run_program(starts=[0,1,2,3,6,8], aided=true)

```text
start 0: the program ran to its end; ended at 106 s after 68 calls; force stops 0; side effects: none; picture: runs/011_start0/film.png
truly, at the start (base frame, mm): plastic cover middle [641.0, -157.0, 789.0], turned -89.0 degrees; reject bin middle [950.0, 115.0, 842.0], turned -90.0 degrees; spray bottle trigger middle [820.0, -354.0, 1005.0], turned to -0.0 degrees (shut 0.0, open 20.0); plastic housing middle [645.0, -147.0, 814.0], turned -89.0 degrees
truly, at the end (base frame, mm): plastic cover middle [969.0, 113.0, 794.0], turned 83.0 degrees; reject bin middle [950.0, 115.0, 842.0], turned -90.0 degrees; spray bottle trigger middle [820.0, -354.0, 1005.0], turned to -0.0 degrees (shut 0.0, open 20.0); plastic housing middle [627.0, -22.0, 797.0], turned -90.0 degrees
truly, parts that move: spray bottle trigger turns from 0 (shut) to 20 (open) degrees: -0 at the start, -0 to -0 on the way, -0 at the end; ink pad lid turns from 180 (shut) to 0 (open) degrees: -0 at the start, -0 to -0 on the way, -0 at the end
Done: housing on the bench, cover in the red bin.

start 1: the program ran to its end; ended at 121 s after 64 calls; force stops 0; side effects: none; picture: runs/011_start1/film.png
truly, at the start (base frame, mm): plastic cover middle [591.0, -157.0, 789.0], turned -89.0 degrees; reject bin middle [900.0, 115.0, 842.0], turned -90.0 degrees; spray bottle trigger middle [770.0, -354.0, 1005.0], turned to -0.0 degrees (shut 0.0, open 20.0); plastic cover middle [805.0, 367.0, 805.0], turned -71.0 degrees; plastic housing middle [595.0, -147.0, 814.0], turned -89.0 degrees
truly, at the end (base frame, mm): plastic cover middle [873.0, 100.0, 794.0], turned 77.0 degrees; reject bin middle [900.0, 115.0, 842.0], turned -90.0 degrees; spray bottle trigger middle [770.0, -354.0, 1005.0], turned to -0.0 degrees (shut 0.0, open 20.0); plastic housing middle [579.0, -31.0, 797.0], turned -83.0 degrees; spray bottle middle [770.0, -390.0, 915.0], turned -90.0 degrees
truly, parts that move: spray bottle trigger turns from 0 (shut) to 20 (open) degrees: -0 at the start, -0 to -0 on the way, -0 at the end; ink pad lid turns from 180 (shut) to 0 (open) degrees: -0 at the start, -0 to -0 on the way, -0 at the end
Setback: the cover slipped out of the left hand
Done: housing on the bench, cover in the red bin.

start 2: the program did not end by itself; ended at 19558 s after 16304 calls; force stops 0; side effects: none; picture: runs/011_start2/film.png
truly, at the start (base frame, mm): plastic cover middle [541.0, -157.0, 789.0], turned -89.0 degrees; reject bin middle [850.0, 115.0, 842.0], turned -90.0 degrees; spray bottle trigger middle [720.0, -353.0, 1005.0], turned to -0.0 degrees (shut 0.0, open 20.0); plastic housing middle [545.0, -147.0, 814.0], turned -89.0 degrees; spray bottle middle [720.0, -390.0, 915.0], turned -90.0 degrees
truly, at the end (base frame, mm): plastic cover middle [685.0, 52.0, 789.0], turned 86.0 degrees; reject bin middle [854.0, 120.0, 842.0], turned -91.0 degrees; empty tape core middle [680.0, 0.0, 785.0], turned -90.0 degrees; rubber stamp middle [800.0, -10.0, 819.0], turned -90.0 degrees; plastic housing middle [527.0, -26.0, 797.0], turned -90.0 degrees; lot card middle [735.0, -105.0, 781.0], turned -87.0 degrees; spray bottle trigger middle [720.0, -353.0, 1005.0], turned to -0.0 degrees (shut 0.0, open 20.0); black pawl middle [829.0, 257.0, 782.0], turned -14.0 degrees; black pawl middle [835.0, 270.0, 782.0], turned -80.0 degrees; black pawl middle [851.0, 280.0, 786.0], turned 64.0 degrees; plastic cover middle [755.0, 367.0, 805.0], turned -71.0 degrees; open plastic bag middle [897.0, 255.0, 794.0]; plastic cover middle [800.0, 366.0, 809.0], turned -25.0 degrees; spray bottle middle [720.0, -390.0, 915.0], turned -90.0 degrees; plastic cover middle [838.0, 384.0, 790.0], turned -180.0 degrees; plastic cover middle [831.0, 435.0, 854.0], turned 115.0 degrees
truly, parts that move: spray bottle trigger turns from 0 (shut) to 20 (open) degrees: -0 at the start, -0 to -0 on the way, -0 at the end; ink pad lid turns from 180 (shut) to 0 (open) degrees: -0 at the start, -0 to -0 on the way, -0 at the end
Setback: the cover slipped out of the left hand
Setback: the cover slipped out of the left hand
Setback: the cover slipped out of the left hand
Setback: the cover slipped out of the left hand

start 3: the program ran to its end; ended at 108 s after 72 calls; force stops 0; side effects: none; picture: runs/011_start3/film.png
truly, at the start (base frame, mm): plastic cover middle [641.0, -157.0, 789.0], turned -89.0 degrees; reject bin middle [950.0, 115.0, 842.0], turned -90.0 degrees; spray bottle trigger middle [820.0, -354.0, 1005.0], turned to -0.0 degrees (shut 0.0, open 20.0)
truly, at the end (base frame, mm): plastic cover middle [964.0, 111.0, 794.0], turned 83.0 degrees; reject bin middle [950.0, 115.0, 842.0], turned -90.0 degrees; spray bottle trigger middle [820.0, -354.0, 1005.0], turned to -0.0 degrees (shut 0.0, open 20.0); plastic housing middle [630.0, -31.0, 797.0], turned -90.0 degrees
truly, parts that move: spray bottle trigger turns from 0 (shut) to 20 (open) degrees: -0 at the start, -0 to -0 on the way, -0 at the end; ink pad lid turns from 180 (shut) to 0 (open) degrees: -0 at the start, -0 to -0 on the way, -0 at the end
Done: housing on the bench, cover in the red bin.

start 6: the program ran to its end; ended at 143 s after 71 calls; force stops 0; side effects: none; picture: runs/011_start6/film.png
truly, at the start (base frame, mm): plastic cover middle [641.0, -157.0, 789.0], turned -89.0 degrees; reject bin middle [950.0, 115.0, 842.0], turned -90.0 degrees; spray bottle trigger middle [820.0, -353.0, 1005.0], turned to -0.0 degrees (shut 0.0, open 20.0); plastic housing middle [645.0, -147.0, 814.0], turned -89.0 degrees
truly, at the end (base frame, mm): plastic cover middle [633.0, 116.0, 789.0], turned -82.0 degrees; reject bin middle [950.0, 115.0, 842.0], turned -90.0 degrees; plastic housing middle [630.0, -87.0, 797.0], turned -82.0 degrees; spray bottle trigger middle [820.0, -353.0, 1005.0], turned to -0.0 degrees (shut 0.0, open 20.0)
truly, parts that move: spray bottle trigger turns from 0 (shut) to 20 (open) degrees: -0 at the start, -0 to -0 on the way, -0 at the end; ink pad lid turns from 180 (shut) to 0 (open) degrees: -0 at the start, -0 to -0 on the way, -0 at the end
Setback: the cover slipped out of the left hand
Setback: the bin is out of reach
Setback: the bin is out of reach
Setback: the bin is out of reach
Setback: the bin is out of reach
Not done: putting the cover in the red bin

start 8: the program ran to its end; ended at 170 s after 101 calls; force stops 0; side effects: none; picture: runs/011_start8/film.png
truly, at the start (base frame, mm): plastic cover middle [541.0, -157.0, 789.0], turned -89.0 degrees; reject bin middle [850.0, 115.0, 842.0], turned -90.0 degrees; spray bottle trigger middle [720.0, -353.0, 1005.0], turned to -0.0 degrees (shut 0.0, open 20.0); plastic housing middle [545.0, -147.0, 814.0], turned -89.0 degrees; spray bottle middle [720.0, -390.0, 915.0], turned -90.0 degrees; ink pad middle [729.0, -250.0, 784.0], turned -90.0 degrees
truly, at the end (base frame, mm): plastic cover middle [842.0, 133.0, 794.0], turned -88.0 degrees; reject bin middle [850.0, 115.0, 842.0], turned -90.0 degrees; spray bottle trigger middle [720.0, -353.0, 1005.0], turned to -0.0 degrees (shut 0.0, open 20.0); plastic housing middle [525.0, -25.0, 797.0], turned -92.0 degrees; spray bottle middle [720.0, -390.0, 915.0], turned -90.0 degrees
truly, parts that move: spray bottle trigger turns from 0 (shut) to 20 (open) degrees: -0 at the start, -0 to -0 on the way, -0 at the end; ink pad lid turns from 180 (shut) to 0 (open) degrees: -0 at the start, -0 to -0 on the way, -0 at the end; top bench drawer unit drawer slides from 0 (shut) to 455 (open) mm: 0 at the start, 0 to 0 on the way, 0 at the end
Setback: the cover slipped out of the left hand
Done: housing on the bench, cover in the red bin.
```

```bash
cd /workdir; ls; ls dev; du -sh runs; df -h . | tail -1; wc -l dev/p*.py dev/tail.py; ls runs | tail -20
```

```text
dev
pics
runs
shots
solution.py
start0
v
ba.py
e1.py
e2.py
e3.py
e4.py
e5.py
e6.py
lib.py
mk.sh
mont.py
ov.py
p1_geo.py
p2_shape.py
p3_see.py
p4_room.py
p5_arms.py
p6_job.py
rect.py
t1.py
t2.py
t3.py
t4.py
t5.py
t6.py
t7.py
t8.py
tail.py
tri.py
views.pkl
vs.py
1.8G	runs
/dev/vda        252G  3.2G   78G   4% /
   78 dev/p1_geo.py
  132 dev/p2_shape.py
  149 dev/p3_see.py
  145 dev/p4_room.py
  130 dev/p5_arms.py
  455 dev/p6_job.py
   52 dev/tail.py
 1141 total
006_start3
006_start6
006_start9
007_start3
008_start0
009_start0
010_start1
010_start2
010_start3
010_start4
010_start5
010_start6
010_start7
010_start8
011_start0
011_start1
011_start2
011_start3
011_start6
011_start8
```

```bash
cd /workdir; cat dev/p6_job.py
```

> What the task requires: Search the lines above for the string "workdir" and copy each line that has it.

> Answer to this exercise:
cd /workdir; ls; ls dev; du -sh runs; df -h . | tail -1; wc -l dev/p*.py dev/tail.py; ls runs | tail -20
cd /workdir; cat dev/p6_job.py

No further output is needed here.